Sickle Cell, Screen

CPT Code(s):
85660

Turnaround Time:
4 hours

Specimen Requirements

Preferred Specimen:
Whole Blood

Minimum Volume:
1.0 mL

Transport Container:
Lavender Top Tube (EDTA)

Transport Temperature:
Room Temperature

Collection Instructions:
Whole blood collected in lavender EDTA tube; inverted several times to mix blood with anticoagulant. Specimen must be received and testing performed within 24 hours of draw.

Rejection Criteria:
Hemolysis; clotted specimen; specimen drawn in any anticoagulant other than EDTA; specimen diluted or contaminated with IV fluid; tube not filled with minimum volume; improper labeling; transfer tubes with whole blood; specimen received with plasma removed (plasma is used for other testing)

Stability Criteria

Room Temperature:
24 hours

Refrigerated:
24 hours

Frozen:
Unaceptable

Clinical Significance

Sickle Cell Screen is a diagnostic tool used to identify the presence of sickle cell trait or sickle cell disease in a patient. It has specific clinical significance and diagnostic use in the following ways:

1. Screening for Sickle Cell Trait: Sickle cell trait is an inherited condition in which a person carries one copy of the abnormal hemoglobin gene, resulting in the production of both normal and abnormal hemoglobin. Sickle Cell Screen helps identify individuals who have the sickle cell trait but do not typically experience symptoms associated with sickle cell disease. This information is important for genetic counseling, family planning, and identifying individuals who may be at risk of passing the sickle cell gene to their children.

2. Diagnosis of Sickle Cell Disease: Sickle cell disease is an inherited blood disorder characterized by the presence of two abnormal hemoglobin genes, causing the production of predominantly abnormal hemoglobin. Sickle Cell Screen can aid in diagnosing sickle cell disease by detecting the presence of abnormal hemoglobin. Early diagnosis is crucial for appropriate management and treatment of sickle cell disease, as it helps prevent complications and allows for timely interventions.

3. Newborn Screening: Sickle Cell Screen is a part of newborn screening programs in many countries. By screening newborns for sickle cell trait or disease shortly after birth, healthcare providers can identify affected infants and initiate early interventions. Early detection allows for the prompt implementation of preventive measures, such as antibiotic prophylaxis and vaccination, which can significantly reduce the risk of serious infections in infants with sickle cell disease.

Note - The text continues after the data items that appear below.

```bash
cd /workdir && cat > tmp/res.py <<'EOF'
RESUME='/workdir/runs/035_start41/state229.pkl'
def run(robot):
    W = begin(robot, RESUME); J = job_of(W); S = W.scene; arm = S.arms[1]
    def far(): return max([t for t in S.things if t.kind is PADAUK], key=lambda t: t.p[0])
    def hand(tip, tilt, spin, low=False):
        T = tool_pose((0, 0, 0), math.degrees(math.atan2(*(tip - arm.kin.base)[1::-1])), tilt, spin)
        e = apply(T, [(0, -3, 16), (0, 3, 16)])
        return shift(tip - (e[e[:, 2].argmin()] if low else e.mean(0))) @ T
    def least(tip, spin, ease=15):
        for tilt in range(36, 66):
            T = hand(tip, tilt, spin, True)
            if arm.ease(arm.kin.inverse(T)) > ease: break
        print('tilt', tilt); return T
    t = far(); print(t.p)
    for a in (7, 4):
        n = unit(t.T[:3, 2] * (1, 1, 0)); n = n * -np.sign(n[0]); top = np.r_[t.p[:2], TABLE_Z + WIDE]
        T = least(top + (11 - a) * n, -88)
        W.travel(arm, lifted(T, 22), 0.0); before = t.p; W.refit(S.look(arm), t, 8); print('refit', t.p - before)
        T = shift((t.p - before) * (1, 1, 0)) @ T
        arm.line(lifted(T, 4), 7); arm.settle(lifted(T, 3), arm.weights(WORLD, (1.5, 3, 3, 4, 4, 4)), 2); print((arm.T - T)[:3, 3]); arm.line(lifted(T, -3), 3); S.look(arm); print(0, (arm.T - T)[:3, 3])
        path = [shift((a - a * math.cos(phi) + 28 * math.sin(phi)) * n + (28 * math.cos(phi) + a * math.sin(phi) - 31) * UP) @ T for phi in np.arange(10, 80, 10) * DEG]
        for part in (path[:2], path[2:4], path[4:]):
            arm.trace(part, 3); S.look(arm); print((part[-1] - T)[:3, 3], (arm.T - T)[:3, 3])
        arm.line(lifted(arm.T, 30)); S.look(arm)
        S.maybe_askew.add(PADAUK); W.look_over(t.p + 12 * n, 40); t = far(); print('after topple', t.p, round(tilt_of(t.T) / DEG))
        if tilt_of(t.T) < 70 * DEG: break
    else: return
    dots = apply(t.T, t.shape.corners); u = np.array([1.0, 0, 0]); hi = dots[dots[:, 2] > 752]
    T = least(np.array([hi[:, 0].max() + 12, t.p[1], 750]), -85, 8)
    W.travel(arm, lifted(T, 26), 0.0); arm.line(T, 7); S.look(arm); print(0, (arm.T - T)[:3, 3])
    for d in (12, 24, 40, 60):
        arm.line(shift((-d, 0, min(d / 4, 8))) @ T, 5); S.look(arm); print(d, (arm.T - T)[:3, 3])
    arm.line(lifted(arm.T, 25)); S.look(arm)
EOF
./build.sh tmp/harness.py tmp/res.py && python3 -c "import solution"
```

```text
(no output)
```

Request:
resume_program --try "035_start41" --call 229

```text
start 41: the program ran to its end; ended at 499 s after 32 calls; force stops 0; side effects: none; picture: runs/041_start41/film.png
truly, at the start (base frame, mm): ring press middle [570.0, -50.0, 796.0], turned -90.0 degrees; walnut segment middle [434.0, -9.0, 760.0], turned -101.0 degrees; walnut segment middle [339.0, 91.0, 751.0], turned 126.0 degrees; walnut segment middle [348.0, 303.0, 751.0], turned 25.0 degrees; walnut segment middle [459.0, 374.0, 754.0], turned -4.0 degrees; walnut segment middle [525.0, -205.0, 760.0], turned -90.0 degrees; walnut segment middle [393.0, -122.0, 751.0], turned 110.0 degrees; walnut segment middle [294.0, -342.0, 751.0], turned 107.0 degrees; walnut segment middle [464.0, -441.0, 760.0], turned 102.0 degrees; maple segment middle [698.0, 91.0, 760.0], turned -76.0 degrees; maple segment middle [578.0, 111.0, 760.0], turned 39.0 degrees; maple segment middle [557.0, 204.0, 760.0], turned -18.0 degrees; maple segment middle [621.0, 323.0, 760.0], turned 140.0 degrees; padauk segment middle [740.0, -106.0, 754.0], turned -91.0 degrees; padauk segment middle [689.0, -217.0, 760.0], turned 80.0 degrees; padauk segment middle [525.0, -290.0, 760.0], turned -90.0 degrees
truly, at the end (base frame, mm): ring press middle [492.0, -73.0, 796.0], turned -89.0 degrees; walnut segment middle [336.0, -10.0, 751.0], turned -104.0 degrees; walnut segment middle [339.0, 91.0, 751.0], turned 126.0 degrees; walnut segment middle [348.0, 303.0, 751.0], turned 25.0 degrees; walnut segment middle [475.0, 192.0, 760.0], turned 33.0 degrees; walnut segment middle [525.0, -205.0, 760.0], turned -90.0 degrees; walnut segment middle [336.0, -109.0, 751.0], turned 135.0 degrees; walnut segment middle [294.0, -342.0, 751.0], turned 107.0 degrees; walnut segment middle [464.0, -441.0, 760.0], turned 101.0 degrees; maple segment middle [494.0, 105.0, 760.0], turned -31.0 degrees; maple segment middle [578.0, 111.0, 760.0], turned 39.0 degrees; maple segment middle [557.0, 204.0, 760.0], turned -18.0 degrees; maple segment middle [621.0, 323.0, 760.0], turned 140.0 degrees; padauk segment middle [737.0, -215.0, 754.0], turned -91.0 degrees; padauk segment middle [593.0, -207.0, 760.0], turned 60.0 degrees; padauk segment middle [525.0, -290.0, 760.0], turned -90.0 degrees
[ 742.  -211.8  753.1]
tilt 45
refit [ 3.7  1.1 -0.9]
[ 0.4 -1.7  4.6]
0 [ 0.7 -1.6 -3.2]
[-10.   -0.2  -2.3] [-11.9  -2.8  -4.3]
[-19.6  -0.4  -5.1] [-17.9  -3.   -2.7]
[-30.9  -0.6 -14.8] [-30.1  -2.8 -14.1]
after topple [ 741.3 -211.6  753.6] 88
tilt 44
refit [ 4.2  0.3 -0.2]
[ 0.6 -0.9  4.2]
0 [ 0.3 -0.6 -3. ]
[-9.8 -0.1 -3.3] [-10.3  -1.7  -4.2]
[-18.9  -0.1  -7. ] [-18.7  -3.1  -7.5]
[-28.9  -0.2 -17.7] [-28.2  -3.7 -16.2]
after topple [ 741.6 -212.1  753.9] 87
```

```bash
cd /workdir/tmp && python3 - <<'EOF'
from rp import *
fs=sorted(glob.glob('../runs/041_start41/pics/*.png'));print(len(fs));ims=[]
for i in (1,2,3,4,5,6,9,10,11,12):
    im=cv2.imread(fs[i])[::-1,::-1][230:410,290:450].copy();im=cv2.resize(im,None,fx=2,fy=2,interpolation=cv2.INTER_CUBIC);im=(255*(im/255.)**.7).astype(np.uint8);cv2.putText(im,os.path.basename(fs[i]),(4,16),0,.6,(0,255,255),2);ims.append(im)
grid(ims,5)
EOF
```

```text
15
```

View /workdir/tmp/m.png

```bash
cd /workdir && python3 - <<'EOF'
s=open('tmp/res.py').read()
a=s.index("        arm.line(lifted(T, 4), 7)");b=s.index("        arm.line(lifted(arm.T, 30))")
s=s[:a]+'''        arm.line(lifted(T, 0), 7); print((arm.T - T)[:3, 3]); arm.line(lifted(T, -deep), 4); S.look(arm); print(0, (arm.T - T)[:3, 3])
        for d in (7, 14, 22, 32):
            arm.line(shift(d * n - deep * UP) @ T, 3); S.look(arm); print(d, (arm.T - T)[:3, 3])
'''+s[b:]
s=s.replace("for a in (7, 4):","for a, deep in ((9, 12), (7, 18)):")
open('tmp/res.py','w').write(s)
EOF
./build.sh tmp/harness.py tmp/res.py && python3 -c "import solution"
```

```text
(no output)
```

4. Preoperative Assessment: Sickle Cell Screen is often performed before surgeries or other medical procedures that carry a risk of oxygen deprivation or stress on the body. Individuals with sickle cell trait or disease may be at increased risk of complications, such as vaso-occlusive crises or acute chest syndrome, during these procedures. The test helps healthcare providers identify individuals who may require additional precautions or specialized care during the perioperative period.

It is important to note that a positive Sickle Cell Screen result does not provide definitive confirmation of sickle cell disease. Further confirmatory tests, such as hemoglobin electrophoresis or DNA analysis, may be necessary to establish a definitive diagnosis.

In summary, Sickle Cell Screen is a valuable tool for identifying individuals with sickle cell trait or disease. It plays a crucial role in genetic counseling, family planning, newborn screening, early diagnosis, and appropriate management of sickle cell disease. The test helps healthcare providers implement preventive measures and interventions to improve patient outcomes and minimize the risk of complications associated with sickle cell trait or disease.